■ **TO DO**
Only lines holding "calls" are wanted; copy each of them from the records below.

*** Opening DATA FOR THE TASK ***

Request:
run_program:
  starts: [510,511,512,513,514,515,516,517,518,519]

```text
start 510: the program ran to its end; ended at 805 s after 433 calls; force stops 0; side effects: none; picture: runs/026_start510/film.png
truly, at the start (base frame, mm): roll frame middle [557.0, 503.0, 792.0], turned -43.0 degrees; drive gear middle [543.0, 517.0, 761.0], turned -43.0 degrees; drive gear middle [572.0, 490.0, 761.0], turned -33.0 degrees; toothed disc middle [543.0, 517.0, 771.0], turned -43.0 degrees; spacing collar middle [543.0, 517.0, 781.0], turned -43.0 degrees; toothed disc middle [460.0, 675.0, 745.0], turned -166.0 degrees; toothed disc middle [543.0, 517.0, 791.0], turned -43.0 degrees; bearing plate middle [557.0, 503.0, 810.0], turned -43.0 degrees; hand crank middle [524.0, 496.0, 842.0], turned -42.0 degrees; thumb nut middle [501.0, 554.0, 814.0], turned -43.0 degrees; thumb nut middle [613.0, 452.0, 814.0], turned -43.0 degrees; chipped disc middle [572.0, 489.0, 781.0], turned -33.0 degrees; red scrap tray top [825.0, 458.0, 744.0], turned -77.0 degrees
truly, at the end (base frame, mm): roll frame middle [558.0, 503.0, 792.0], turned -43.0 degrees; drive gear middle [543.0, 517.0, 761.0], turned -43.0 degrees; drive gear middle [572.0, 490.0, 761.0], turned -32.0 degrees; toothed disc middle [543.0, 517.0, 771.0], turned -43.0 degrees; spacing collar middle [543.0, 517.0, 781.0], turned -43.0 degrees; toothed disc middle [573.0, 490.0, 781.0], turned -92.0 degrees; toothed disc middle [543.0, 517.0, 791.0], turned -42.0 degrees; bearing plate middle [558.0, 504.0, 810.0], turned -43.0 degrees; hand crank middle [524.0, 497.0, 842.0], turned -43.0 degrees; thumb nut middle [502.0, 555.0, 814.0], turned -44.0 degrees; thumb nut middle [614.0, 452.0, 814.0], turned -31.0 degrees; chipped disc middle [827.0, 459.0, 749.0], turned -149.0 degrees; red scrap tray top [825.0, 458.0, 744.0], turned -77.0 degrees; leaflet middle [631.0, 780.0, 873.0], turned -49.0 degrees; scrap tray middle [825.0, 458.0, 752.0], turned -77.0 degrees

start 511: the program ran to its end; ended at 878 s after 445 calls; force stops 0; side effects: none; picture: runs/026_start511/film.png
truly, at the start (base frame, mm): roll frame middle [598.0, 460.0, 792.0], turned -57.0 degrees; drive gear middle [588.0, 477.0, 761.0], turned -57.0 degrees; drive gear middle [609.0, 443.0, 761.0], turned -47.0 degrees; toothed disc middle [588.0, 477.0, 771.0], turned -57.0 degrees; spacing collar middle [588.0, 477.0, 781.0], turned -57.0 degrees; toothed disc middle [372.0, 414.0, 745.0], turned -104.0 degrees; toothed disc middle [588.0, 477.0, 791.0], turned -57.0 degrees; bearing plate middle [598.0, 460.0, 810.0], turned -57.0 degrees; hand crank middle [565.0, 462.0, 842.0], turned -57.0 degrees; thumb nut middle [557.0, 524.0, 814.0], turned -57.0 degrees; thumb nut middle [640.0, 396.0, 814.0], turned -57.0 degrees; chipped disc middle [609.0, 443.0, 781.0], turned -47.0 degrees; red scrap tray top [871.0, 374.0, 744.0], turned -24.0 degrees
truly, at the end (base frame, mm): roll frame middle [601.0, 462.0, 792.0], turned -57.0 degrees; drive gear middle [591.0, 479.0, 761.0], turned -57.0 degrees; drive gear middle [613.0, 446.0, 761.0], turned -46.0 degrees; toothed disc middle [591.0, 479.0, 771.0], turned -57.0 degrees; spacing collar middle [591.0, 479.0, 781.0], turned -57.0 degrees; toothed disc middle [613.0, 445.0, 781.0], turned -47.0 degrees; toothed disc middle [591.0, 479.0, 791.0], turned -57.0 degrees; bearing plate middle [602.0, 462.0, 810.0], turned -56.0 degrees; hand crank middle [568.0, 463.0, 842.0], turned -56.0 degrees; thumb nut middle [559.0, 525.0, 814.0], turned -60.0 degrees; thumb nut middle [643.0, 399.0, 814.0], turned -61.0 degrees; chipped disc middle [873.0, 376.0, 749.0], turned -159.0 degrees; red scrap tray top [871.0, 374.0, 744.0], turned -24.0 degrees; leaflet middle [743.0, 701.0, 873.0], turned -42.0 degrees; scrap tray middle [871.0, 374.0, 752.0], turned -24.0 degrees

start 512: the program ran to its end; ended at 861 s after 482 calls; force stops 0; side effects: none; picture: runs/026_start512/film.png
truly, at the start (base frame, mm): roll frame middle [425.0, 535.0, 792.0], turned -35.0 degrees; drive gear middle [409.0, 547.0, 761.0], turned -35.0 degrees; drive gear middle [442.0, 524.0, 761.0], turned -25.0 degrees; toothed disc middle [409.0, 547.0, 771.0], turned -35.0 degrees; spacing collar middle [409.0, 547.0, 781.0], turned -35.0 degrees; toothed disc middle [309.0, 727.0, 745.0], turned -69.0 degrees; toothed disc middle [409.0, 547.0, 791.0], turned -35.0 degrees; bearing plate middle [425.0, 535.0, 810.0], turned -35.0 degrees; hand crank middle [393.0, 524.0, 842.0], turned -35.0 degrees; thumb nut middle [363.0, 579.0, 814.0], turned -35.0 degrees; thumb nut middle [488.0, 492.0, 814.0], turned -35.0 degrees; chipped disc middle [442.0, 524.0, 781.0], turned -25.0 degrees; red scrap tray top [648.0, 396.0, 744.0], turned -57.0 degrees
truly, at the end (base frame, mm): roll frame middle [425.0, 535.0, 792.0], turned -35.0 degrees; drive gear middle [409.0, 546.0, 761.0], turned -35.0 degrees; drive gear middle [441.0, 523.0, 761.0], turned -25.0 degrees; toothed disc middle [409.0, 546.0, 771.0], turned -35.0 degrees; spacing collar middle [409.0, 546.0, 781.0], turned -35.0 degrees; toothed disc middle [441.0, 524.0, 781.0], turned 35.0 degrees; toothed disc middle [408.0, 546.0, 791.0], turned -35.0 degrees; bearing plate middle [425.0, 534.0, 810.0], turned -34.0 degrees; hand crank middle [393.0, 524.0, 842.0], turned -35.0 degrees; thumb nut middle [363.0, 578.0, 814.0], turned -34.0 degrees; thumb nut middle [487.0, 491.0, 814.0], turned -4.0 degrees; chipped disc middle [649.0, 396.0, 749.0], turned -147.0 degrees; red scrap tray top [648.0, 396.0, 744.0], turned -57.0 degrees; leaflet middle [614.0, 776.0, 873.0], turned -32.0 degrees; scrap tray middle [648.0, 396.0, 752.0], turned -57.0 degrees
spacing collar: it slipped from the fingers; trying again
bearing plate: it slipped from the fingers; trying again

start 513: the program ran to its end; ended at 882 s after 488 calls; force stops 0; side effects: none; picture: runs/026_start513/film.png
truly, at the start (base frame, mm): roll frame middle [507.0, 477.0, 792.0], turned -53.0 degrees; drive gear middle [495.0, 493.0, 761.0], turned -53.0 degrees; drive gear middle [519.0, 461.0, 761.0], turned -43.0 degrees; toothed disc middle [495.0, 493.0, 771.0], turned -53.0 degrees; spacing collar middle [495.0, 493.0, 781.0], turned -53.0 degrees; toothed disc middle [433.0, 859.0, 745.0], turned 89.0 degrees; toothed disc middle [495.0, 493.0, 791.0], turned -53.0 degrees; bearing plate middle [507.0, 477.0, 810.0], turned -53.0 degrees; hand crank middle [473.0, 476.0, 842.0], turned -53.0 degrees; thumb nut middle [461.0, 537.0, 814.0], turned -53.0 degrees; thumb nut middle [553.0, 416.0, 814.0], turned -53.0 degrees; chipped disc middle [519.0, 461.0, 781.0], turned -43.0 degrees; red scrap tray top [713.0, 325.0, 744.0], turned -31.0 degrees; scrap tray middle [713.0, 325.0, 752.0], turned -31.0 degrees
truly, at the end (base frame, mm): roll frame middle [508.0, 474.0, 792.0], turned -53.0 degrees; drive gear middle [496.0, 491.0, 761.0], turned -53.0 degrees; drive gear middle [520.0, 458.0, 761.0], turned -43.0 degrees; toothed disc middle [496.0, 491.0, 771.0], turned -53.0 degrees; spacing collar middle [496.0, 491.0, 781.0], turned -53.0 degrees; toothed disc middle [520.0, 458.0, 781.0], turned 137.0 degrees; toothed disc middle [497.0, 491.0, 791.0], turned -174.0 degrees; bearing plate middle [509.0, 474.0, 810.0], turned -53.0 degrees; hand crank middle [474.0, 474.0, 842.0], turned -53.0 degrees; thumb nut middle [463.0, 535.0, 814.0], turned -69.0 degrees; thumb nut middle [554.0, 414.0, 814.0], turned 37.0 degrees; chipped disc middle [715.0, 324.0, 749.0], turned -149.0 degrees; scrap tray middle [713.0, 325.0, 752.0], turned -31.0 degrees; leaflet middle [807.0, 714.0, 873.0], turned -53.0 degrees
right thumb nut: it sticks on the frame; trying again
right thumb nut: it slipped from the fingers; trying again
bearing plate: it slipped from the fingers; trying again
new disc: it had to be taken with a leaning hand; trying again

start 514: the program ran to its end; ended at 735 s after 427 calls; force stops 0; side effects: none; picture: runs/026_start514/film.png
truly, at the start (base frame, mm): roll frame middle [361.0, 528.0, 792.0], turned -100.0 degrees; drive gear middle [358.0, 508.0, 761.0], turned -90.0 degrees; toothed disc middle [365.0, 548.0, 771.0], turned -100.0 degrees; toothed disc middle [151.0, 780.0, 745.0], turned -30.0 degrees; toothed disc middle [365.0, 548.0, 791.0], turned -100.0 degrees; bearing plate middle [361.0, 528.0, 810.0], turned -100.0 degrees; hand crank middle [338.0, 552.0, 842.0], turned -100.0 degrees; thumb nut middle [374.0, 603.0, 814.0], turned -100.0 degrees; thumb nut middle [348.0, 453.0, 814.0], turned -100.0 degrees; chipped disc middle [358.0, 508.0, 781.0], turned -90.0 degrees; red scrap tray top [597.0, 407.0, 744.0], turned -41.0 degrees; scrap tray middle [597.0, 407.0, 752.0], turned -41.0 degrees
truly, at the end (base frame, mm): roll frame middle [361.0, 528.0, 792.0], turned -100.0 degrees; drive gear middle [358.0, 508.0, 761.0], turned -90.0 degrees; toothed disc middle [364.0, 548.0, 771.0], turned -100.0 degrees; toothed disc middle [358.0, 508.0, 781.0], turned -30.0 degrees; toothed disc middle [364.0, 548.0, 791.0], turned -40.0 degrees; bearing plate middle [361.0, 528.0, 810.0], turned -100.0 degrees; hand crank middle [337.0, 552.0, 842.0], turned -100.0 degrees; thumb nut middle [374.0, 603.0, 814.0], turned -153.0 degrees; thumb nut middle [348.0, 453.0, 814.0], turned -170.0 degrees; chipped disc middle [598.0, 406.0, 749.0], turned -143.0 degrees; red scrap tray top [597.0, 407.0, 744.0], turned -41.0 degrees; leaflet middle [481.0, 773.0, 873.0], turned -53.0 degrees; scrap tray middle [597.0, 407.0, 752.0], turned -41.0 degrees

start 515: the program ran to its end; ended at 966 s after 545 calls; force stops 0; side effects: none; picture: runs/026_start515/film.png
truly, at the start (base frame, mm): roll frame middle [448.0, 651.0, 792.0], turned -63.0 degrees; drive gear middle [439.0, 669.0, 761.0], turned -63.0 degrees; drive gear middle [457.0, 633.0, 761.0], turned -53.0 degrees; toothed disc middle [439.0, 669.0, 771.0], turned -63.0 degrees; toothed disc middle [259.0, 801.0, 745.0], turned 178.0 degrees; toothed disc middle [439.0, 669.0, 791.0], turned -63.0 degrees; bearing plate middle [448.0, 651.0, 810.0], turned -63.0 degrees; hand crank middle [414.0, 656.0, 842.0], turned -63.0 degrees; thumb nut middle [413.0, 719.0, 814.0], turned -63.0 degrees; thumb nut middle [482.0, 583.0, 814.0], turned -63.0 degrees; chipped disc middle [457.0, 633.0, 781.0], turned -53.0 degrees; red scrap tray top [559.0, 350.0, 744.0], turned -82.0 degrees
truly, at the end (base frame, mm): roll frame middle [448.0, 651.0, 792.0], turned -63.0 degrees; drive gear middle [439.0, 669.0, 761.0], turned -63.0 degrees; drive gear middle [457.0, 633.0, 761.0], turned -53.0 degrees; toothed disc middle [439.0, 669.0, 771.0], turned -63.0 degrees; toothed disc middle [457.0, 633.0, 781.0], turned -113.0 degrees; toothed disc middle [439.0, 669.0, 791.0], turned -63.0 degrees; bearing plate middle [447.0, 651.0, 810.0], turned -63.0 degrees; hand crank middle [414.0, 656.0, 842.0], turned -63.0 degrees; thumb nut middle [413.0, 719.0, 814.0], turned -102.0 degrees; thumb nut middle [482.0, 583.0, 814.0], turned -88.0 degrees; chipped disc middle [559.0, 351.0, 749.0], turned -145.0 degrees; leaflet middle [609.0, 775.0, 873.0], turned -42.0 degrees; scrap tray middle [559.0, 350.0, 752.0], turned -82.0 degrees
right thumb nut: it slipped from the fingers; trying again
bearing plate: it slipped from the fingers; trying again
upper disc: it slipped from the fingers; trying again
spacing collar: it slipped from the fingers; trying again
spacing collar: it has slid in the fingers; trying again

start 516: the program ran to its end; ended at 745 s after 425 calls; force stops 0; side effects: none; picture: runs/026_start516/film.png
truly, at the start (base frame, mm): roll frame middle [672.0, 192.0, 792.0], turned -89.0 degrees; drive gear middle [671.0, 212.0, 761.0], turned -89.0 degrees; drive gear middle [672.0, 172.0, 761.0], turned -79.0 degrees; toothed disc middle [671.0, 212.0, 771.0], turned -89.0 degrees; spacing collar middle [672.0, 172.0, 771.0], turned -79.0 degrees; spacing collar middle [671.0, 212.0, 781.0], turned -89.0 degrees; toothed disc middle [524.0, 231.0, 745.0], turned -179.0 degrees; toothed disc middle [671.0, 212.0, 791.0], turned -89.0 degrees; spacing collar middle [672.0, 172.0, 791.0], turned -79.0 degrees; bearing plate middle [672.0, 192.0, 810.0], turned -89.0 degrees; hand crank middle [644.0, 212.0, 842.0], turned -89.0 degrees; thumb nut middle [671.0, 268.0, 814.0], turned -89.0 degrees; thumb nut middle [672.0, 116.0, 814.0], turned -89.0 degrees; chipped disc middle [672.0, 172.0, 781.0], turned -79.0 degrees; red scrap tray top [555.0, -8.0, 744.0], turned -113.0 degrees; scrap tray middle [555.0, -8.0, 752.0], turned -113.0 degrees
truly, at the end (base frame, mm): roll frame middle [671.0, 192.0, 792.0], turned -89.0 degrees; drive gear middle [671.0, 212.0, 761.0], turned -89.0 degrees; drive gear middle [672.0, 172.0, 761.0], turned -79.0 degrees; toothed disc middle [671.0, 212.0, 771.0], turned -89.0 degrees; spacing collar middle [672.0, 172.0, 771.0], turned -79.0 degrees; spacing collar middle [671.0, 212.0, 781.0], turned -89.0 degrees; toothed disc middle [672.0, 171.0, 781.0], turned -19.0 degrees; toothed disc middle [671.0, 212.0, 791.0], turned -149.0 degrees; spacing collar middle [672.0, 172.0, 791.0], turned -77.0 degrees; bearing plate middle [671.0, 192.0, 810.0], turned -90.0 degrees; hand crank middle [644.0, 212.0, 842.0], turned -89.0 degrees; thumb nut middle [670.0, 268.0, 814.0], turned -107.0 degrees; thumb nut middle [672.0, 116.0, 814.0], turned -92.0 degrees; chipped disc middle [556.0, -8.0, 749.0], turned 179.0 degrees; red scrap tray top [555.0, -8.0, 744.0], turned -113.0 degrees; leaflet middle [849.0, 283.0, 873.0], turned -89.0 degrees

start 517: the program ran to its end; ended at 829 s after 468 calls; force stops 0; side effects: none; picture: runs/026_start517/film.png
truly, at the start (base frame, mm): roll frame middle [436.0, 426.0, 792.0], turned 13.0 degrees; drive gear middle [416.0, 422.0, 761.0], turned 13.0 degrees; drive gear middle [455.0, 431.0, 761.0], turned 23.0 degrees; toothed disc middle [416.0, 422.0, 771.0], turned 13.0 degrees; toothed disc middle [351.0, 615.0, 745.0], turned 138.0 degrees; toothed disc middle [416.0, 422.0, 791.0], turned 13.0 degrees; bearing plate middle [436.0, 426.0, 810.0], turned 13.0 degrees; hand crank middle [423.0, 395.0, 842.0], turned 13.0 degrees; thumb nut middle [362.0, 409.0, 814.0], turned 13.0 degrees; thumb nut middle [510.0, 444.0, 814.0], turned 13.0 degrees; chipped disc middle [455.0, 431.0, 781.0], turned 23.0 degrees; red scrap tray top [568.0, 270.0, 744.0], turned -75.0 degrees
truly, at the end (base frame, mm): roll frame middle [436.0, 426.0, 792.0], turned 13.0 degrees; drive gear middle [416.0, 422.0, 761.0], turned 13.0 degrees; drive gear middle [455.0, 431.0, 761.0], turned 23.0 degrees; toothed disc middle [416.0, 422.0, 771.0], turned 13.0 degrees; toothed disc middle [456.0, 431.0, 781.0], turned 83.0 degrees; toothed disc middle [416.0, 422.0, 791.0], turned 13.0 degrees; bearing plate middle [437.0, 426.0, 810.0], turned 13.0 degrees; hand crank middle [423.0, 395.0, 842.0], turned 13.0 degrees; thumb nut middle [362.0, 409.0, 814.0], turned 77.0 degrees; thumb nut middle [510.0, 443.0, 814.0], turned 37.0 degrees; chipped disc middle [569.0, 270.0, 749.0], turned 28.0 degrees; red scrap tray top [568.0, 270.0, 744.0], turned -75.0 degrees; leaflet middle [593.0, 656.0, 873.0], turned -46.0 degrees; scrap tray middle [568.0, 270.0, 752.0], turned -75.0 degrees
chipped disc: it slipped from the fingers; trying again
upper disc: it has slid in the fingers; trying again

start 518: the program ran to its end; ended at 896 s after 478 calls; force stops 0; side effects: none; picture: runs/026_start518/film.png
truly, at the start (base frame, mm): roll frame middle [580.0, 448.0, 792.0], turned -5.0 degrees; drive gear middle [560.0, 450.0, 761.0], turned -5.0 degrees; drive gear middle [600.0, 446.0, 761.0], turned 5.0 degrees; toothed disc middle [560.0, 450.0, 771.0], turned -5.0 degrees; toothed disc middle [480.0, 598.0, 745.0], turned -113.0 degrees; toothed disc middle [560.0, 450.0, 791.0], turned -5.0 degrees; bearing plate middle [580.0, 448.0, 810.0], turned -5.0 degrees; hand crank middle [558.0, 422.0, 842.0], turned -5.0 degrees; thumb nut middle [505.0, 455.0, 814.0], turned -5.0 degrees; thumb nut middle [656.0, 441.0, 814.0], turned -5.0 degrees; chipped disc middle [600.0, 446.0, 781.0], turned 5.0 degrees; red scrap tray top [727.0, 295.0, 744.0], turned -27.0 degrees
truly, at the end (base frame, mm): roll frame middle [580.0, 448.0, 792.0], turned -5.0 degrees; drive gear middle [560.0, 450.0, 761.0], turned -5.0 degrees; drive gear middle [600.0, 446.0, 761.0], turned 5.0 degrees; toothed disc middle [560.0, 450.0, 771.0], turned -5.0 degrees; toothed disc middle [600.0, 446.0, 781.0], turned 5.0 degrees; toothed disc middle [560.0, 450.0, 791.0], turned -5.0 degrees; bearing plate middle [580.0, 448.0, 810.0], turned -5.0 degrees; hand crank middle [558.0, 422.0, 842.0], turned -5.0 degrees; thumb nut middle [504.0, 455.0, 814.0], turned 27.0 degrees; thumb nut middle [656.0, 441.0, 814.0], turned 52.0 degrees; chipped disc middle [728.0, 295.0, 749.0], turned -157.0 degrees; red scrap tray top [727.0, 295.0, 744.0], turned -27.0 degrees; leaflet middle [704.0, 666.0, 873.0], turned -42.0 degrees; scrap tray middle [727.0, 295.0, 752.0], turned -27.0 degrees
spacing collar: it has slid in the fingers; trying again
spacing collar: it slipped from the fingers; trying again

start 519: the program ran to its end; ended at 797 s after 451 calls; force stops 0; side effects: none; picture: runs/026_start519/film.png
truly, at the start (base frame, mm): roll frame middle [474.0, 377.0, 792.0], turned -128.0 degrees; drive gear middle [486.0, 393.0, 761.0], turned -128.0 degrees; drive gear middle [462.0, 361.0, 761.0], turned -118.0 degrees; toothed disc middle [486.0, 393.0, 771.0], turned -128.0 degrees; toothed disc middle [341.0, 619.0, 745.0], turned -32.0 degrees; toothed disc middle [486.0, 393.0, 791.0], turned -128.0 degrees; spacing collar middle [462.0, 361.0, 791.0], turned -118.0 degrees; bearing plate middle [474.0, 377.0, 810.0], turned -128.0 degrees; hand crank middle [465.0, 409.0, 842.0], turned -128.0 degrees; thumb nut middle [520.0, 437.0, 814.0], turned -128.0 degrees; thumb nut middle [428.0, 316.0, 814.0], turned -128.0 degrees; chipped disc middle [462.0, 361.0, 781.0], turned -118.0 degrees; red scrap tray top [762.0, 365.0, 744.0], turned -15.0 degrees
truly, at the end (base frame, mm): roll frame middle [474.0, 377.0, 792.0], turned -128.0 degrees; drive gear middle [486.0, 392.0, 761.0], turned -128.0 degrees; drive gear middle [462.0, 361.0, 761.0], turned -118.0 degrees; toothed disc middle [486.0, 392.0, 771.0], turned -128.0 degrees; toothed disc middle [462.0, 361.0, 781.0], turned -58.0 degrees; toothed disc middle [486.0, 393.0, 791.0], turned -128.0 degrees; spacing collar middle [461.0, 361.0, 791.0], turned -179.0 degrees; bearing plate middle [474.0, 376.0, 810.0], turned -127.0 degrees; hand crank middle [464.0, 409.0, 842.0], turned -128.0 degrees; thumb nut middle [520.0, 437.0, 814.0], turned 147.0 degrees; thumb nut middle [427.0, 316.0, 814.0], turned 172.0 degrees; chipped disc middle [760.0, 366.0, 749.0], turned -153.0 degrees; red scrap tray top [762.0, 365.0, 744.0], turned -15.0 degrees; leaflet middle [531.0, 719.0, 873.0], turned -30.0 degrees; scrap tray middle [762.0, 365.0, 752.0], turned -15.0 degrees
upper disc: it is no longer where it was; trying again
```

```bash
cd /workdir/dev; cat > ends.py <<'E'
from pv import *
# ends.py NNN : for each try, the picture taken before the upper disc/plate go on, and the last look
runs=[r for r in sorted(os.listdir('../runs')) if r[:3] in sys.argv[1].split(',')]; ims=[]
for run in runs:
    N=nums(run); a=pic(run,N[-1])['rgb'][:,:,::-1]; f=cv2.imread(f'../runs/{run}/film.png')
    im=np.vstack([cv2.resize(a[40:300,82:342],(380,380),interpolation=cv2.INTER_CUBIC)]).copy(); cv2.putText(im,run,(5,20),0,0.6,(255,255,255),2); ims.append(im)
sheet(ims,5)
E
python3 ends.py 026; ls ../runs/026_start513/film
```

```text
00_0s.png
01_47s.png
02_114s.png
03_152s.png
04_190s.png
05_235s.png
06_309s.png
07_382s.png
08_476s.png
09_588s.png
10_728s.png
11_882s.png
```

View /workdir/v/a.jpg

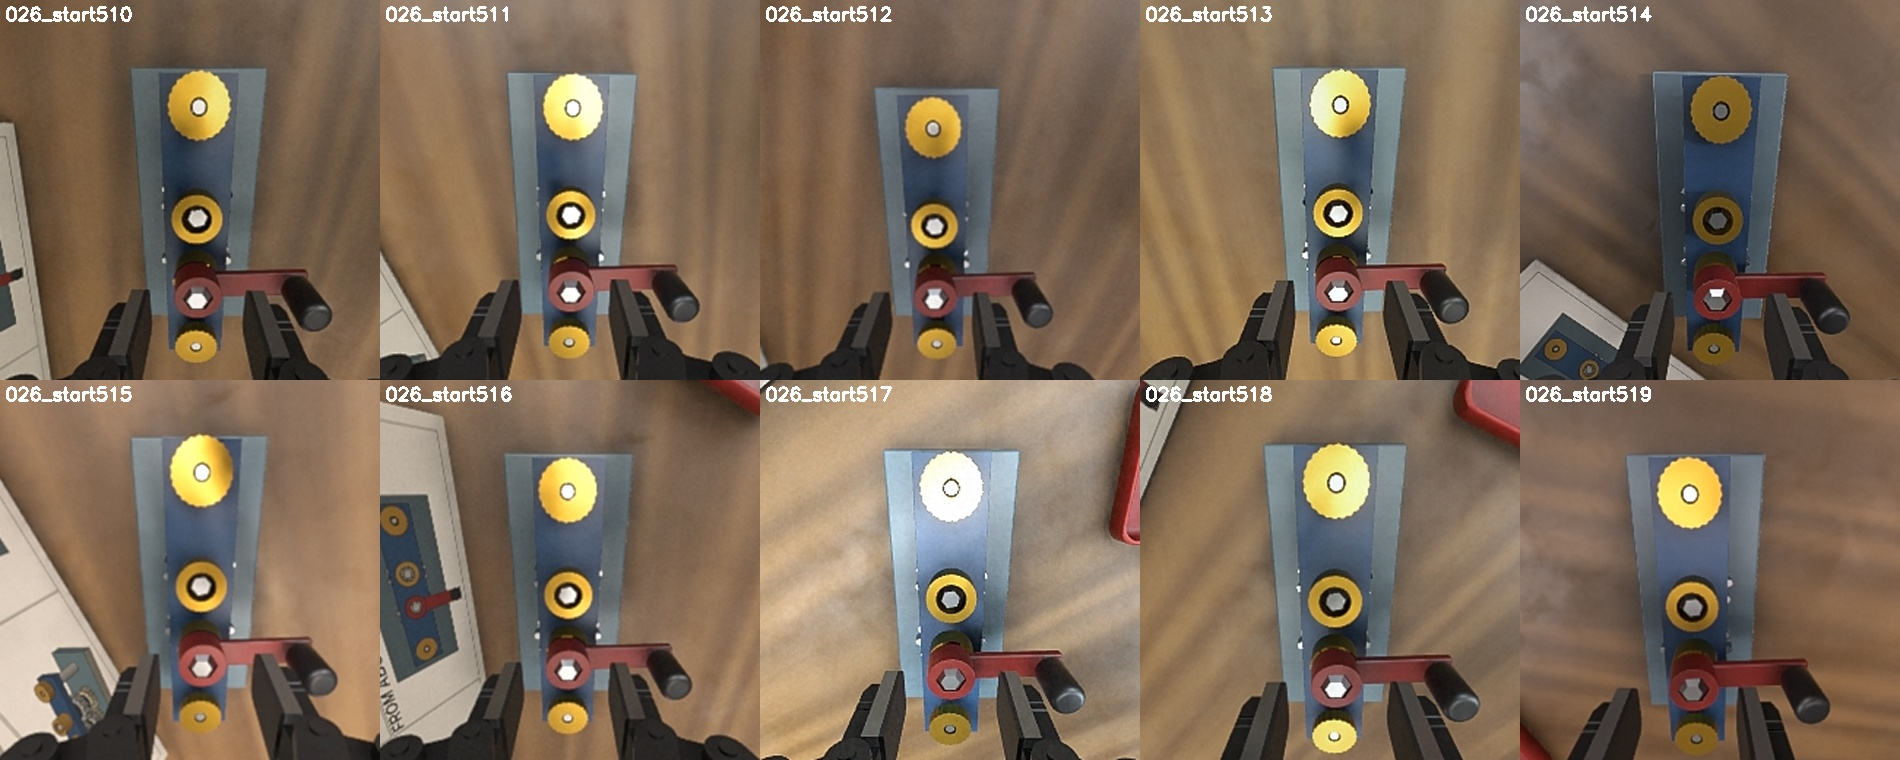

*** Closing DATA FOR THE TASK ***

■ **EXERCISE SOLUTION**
start 510: the program ran to its end; ended at 805 s after 433 calls; force stops 0; side effects: none; picture: runs/026_start510/film.png
start 511: the program ran to its end; ended at 878 s after 445 calls; force stops 0; side effects: none; picture: runs/026_start511/film.png
start 512: the program ran to its end; ended at 861 s after 482 calls; force stops 0; side effects: none; picture: runs/026_start512/film.png
start 513: the program ran to its end; ended at 882 s after 488 calls; force stops 0; side effects: none; picture: runs/026_start513/film.png
start 514: the program ran to its end; ended at 735 s after 427 calls; force stops 0; side effects: none; picture: runs/026_start514/film.png
start 515: the program ran to its end; ended at 966 s after 545 calls; force stops 0; side effects: none; picture: runs/026_start515/film.png
start 516: the program ran to its end; ended at 745 s after 425 calls; force stops 0; side effects: none; picture: runs/026_start516/film.png
start 517: the program ran to its end; ended at 829 s after 468 calls; force stops 0; side effects: none; picture: runs/026_start517/film.png
start 518: the program ran to its end; ended at 896 s after 478 calls; force stops 0; side effects: none; picture: runs/026_start518/film.png
start 519: the program ran to its end; ended at 797 s after 451 calls; force stops 0; side effects: none; picture: runs/026_start519/film.png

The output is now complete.